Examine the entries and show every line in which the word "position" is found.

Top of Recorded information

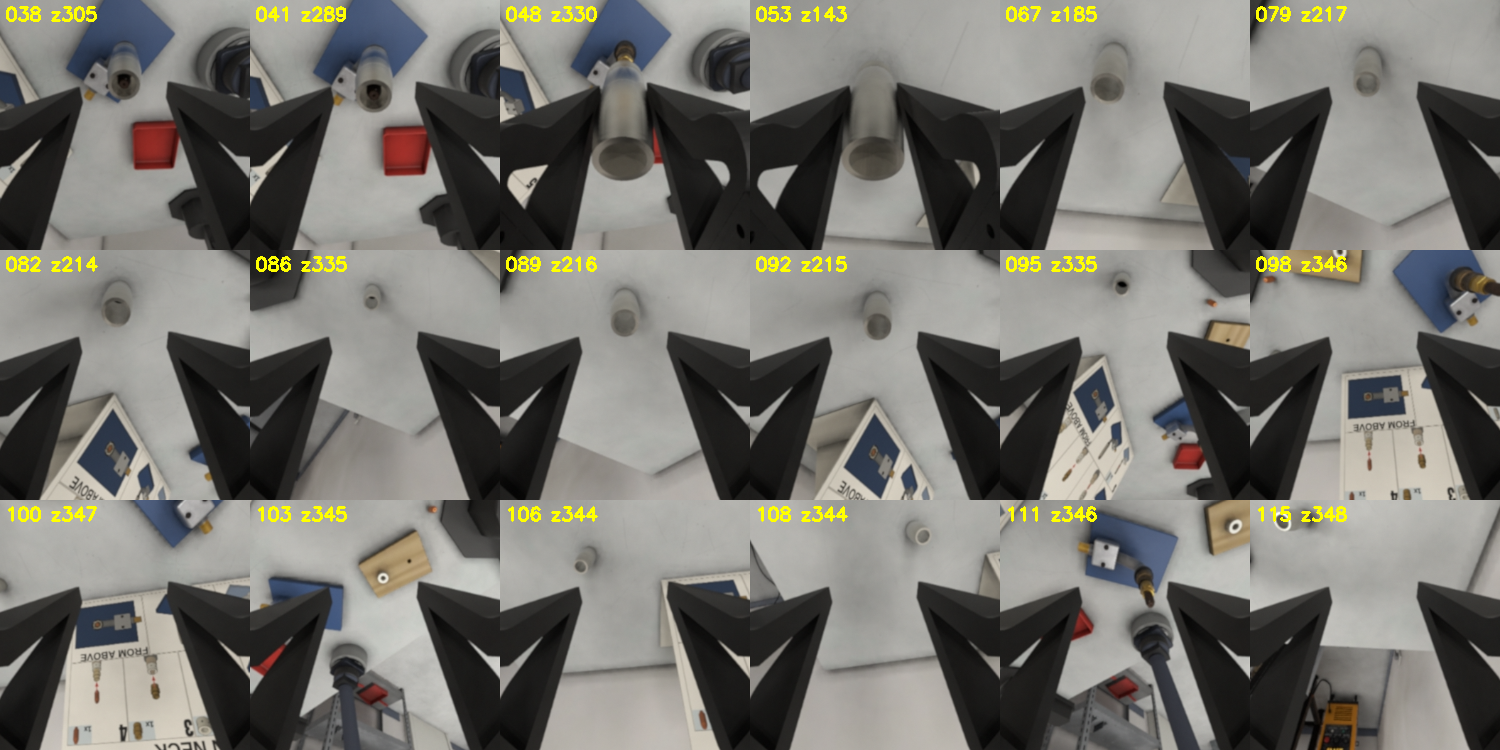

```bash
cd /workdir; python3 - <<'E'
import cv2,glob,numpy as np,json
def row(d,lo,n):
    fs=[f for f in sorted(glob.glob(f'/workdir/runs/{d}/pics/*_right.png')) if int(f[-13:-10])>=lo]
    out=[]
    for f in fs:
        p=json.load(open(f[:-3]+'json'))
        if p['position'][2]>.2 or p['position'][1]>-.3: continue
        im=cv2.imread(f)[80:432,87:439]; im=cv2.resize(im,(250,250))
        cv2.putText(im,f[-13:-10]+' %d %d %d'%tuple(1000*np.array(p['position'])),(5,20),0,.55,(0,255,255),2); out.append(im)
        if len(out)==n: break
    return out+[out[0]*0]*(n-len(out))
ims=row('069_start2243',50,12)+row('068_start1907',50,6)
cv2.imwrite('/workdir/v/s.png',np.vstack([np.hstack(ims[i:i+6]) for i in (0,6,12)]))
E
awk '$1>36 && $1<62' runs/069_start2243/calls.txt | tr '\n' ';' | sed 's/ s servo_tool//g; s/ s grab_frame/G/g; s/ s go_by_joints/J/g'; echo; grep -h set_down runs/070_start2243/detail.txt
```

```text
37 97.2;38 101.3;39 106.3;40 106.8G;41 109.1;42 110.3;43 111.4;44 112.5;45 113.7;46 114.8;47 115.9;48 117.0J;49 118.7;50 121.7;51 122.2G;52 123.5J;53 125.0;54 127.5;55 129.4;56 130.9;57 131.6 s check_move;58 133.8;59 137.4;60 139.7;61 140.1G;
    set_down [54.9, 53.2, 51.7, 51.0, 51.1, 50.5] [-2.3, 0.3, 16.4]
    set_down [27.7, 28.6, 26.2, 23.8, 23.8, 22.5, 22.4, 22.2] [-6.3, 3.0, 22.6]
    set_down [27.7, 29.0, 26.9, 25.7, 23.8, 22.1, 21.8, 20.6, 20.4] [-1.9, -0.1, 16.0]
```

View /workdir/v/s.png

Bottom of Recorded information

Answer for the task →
        if p['position'][2]>.2 or p['position'][1]>-.3: continue
        cv2.putText(im,f[-13:-10]+' %d %d %d'%tuple(1000*np.array(p['position'])),(5,20),0,.55,(0,255,255),2); out.append(im)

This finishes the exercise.